Die Nachricht, dass Emanuel Raasch nicht mehr unter uns weilt, hat alle seine Sportfreunde, Bekannte und Fans mit großer Bestürzung und Trauer getroffen. Emu, wie wir ihn nannten, kämpfte sich nach erfolgreichen Jahren in den Jugendklassen, alsbald in die Nationalmannschaft mit der ihm eigenen Art, die geprägt war von Selbstbewusstsein, Zielstrebigkeit, Nonchalance, Humor und Kühnheit.

Nicht jedem fiel auf Anhieb leicht, seine Unbekümmertheit so zu akzeptieren, aber seine offene und unkomplizierte Art, seine Leichtigkeit und Aufrichtigkeit im Umgang mit anderen, vor allem aber seine überzeugenden Leistungen brachten ihn umgehend als tollen und sympathischen Sportkameraden mitten in jedes Team und seine Vielseitigkeit in den Kurzstreckendisziplinen unterstrichen seine Stellung als Ausnahmeathlet im Radsport.

Emu, der Junge aus Burg, ließ schon zu Beginn seiner langen erfolgreichen Laufbahn die Fachwelt aufhorchen, als er 1975, noch neunzehnjährig, Landesmeister im 1.000 m Zeitfahren wurde und das 1976 wiederholte und spät in seiner Karriere im Alter von 35 Jahren krönte er seine Laufbahn sogar mit dem Regenbogentrikot im Tandemfahren.

 

Was jedoch allen Radsportbegeisterten in besonderer Erinnerung bleibt, sind seine großen Erfolge gegen die internationale und nationale Konkurrenz in der Königsdisziplin, dem Sprint, über viele Jahre.

Beeindruckend waren neben seinen vielen Titeln im nationalen Maßstab auch seine vielen großen internationalen Erfolge im Sprint. Er holte sich u.a. 18 Grand-Prix-Siege, darunter 2 mal den GP der DDR, dreimal den GP von Berlin, gewann die Gesamtwertung beim GP der sozialistischen Länder und die Champion of Champions Trophy. Zu seinen größten Erfolgen zählen die beiden Vizeweltmeistertitel im Sprint 1977 und 1978 und herausragend ist seine WM-Bronzemedaille 1975 im Sprint, als er im Finale von LüttichRocourt den großen Sprinter und mehrfachen Weltmeister „Tutti“ Geschke bezwang. Da war Emu noch nicht einmal 20 Jahre.
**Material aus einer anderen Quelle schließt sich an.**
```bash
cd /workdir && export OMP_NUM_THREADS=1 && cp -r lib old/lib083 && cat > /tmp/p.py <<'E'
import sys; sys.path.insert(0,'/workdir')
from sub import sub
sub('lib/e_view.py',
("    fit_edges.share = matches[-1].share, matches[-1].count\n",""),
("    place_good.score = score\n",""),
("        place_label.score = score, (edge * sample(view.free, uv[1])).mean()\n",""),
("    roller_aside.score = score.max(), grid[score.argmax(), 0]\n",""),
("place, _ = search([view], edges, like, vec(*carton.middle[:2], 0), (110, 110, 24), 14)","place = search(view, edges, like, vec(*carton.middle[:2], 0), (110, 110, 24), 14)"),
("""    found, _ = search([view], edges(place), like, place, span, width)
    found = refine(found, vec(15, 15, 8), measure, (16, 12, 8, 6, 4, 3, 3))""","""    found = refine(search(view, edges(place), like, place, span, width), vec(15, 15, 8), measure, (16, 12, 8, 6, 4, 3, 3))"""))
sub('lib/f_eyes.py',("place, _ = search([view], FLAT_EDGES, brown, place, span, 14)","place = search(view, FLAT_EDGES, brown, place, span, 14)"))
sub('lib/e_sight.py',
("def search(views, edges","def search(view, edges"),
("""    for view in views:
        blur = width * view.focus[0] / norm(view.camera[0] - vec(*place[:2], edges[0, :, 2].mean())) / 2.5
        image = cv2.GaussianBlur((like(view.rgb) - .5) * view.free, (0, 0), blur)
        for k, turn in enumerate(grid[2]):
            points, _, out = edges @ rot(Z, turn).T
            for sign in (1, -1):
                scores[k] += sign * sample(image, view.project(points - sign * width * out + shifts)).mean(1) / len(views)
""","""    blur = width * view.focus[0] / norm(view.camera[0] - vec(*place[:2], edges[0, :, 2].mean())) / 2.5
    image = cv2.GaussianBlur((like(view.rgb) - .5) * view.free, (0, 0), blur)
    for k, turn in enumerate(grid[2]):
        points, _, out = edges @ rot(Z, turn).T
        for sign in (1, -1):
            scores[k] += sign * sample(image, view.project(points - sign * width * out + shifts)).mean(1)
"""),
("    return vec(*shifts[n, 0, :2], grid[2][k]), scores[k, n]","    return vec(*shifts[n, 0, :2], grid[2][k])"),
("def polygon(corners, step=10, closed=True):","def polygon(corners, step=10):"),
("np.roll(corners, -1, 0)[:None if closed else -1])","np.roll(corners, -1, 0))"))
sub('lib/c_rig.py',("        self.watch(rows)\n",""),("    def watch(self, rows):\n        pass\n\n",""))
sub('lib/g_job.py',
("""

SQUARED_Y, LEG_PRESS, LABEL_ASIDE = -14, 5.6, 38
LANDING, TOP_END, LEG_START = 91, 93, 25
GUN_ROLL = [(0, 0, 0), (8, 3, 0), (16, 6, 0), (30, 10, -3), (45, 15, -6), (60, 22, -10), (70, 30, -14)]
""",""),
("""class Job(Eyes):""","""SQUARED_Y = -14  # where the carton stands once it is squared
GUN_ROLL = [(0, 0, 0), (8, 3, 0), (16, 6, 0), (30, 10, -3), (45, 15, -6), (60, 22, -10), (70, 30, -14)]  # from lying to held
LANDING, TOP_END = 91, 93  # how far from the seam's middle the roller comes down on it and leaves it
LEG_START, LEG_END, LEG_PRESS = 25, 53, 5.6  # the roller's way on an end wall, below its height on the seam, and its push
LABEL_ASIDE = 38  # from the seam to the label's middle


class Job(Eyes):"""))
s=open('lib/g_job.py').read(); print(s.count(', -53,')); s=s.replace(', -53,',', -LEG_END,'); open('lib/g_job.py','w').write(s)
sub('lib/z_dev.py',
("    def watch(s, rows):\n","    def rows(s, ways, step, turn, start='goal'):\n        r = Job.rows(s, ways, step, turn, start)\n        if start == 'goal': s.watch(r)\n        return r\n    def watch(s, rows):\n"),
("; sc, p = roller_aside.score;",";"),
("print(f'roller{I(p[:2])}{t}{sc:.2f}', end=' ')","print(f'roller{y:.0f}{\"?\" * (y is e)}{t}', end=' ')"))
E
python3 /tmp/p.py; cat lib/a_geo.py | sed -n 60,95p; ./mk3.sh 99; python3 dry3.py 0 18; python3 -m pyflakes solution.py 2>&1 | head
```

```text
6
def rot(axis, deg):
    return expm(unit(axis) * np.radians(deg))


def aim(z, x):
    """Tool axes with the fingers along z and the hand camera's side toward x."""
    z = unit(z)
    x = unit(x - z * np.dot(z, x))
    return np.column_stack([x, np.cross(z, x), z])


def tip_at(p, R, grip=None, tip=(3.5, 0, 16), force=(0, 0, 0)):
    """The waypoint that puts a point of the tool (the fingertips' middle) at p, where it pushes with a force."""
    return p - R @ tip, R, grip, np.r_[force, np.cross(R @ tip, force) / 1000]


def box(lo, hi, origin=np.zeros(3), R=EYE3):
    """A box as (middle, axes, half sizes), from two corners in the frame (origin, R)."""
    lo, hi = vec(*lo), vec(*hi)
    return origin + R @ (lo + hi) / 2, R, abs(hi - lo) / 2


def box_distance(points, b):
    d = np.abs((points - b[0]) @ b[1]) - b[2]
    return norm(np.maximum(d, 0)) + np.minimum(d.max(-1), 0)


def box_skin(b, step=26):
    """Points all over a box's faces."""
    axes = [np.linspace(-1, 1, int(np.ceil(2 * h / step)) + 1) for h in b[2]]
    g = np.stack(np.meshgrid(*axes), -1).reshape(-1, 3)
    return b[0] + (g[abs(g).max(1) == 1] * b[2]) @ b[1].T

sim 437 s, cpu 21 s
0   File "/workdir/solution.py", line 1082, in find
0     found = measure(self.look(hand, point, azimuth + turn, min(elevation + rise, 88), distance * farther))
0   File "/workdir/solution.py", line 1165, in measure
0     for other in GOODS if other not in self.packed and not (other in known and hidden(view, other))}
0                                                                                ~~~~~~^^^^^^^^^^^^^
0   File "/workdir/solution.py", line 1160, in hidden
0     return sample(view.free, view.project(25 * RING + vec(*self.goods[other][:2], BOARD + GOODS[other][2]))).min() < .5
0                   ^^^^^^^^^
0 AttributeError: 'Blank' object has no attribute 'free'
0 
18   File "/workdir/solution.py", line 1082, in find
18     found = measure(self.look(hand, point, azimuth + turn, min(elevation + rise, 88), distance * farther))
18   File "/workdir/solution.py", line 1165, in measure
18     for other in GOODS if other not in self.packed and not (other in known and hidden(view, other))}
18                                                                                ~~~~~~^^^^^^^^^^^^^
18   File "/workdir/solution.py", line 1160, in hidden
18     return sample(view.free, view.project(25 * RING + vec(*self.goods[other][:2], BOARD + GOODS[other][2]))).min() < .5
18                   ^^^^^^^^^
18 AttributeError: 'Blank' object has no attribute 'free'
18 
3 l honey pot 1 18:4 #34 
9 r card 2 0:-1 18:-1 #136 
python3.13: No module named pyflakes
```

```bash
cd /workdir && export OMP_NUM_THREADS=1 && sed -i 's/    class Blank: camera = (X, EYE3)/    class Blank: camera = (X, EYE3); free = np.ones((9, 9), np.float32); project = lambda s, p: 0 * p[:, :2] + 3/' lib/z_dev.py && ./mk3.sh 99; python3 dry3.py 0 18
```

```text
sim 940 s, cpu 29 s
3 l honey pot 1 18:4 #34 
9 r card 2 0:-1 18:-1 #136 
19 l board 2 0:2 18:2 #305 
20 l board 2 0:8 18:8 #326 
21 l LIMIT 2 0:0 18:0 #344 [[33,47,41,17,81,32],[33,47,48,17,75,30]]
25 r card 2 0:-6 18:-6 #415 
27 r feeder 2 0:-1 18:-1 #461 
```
Und bis zum Schluss waren Radsport, Körperertüchtigung, Gesunderhaltung und eine positive Sicht auf das Leben sein Credo. Ein großer Rennfahrer und guter Freund ist viel zu früh von uns gegangen. Wir Verbliebenen werden Dich, Emu, nicht vergessen. Du warst, wo wir sind und wir werden sein, wo Du bist.

Thomas Huschke

Einst Ausnahmeathlet, später geschätzter Trainer – Emu blieb dem Radsport immer treu.

Emu – so bleibt er uns in Erinnerung: stark, leidenschaftlich, unverwechselbar.